There's a nice modern image of Our Lady inside
it.
Until the 1960s, the
Colchester to Hadleigh railway line ran along the
edge of this graveyard, and this tower must have
been a familiar landmark to travellers. Now, few
people see it; but if, like me, you are enticed
by such ghosts of the past, then you too will
feel a frisson as you locate the route of the old
line. And we know a little about the former life
of this church, since Bentley was the seat of the
Tollemaches before they established themselves at
Helmingham. One of the vast Tollemache memorials
there was originally in this church; when they
got it to its new home, they found that it
wouldn't fit, and had to build a little dormer
window in the roof above it. Here, the churchyard
feels ancient and peaceful, but I was impatient
to try the door, because on two previous
occasions I had found this church locked without
a keyholder. St Mary was my twelfth church of the
day, and the previous eleven had all been open,
which I took as a good omen.
I opened the porch door,
and the first thing I saw was a notice announcing
Welcome to St Mary's Church, Bentley.
This was encouraging. Another notice on the other
side read Welcome to St Mary's Church,
Bentley, where Jesus is Lord, People are Loved,
and Everyone is Welcome! It seemed that
there had been a considerable change of heart,
and so with mounting excitement I turned the door
handle.
Locked. I rattled it a few
times, and tried putting my weight against it,
but there was no doubt. I wasn't welcome after
all, and when I turned back to look for a
keyholder notice (there wasn't one), I saw that
someone had scrawled on the first notice, the one
that had bid me welcome, So why is the church
locked? Very sad.
Hmm. Well, it was
frustrating, but no worse than I had found on
previous visits. Since then, however, I had
gained a new interest in 19th century glass, and
the windows here appeared to be full of the
stuff. It would have been interesting to see
inside. However, the parish of Bentley appears
not to value the chance to welcome passing
strangers who might benefit from the sense of the
numinous within. It has to be said that most
medieval East Anglian churches are open every
day: the Church of England, in these parts at
least, appears to have come round to the idea
that it is there for the benefit of everyone,
including those who are not parishioners or even
Anglicans, and that its churches should be open
as places for peace, prayer and rest for all of
us, and not just be posh, subsidised venues for
weddings and the Sunday club.
I wandered back down the
graveyard path to my bike. I was just getting on,
and wondering which direction to head in first,
when I noticed another poster, on the board
beside the gate. I walked over to read it, and
what I read was so exasperating, so
jaw-droppingly ironic that I quote it in full. YOUR
CHURCH, YOUR HERITAGE, it began, in block
capitals. It continued St Mary's Church,
Bentley, needs the support of the community to
survive for future generations of this village BE
IT FOR Baptism, Marriage, Burial, Comfort,
Friendship or Just to Pray. This beautiful old
building dating back to Norman times needs your
support to preserve it for the benefit of the
community as a whole.
Well, what can I say? There
was no telephone number on the notice - if there
had been, I would certainly have rung it. If I
had come here for comfort, if I had come here to
pray, I would have been seriously disappointed.

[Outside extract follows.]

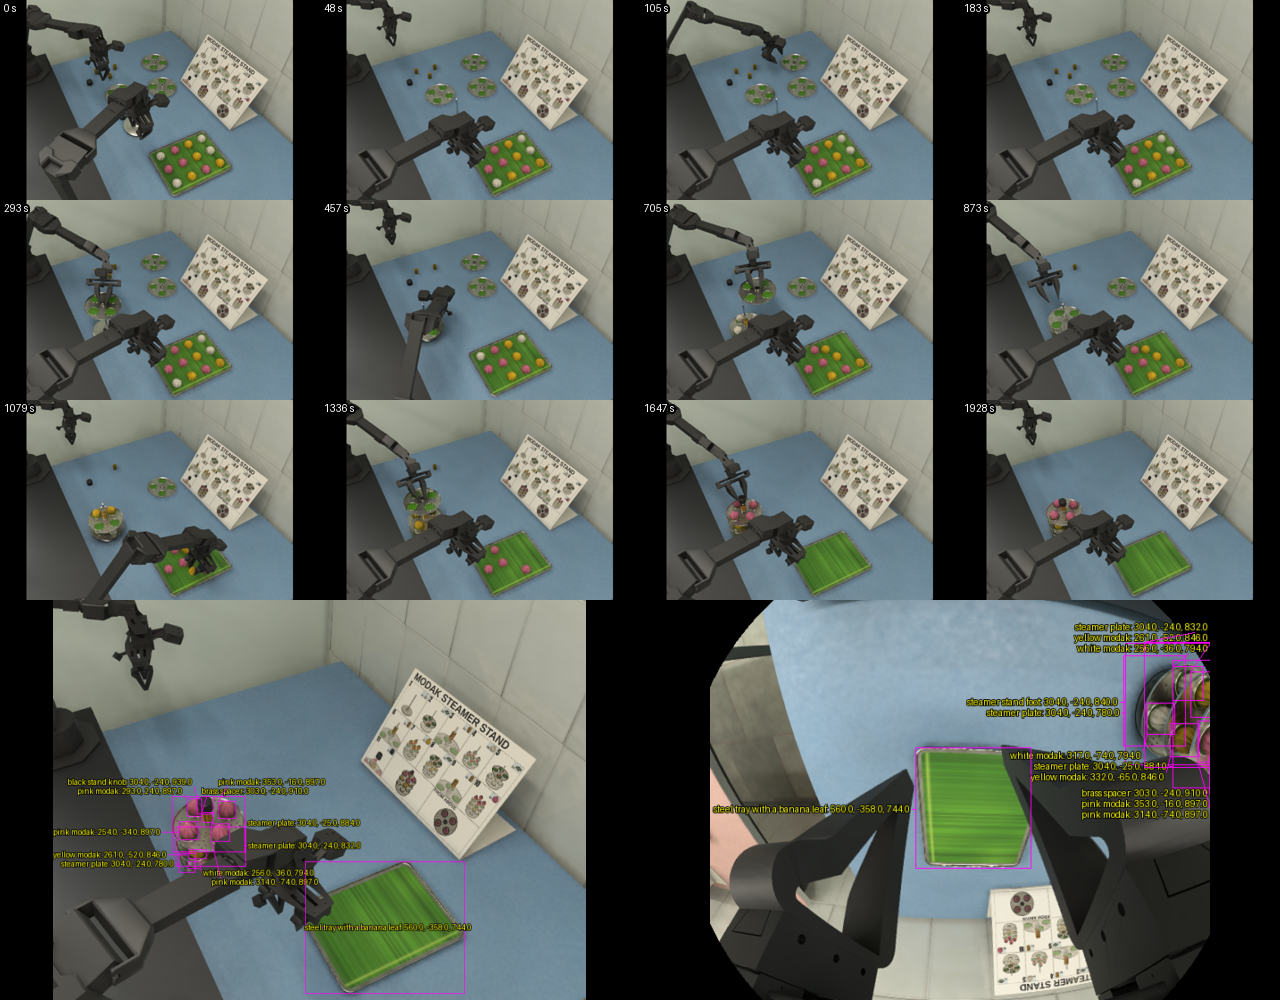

Was the notice just lip-service? Or had I been
unfortunate? When I got home, I e-mailed a few
people who I knew had explored churches in this
part of Suffolk recently. All of them had the
same experience at Bentley.
I cycled on, and as I did
so I remembered what I had written about a church
in Norfolk a couple of years previously, and
which equally applied here. A locked church like
Bentley is bad for all sorts of reasons. For a
start, it means that the parish simply isn't
doing its job. Christ's injunction for us to
welcome the stranger within the gate is not
fulfilled by a locked door. I wonder how a
foreign visitor might feel, returning to the
parish of his ancestors, hoping at least to see
the War Memorial inside the church. I wondered if
the parish has received any public money for the
upkeep of their building? It should be a
condition of all grant aid that the church is
accessible to the public at reasonable times.
It may well be that, despite the pessimism of the
notice, Bentley is actually a thriving parish,
and this church is packed to the gunwales three
times every Sunday. Perhaps they actually don't
need to be open as an act of witness to
strangers, pilgrims and those with a thirst for a
sense of the spiritual. Indeed, perhaps they have
no room to welcome the tax collectors and sinners
who might respond to the peace they'd find by
wandering into this building on their own, on a
weekday.
But I suspect that this
isn't so. As I say, the great majority of
Suffolk's medieval churches are open to visitors
every day. The Church of England knows the power
of an open church, knows that it is its greatest
act of witness, and in any case works very hard
in this Diocese ministering to all its people,
Christians or not. But there are still pockets of
Suffolk where the buildings are kept locked from
one end of the week to the next, where the risk
of Faith that an open door represents is not
taken.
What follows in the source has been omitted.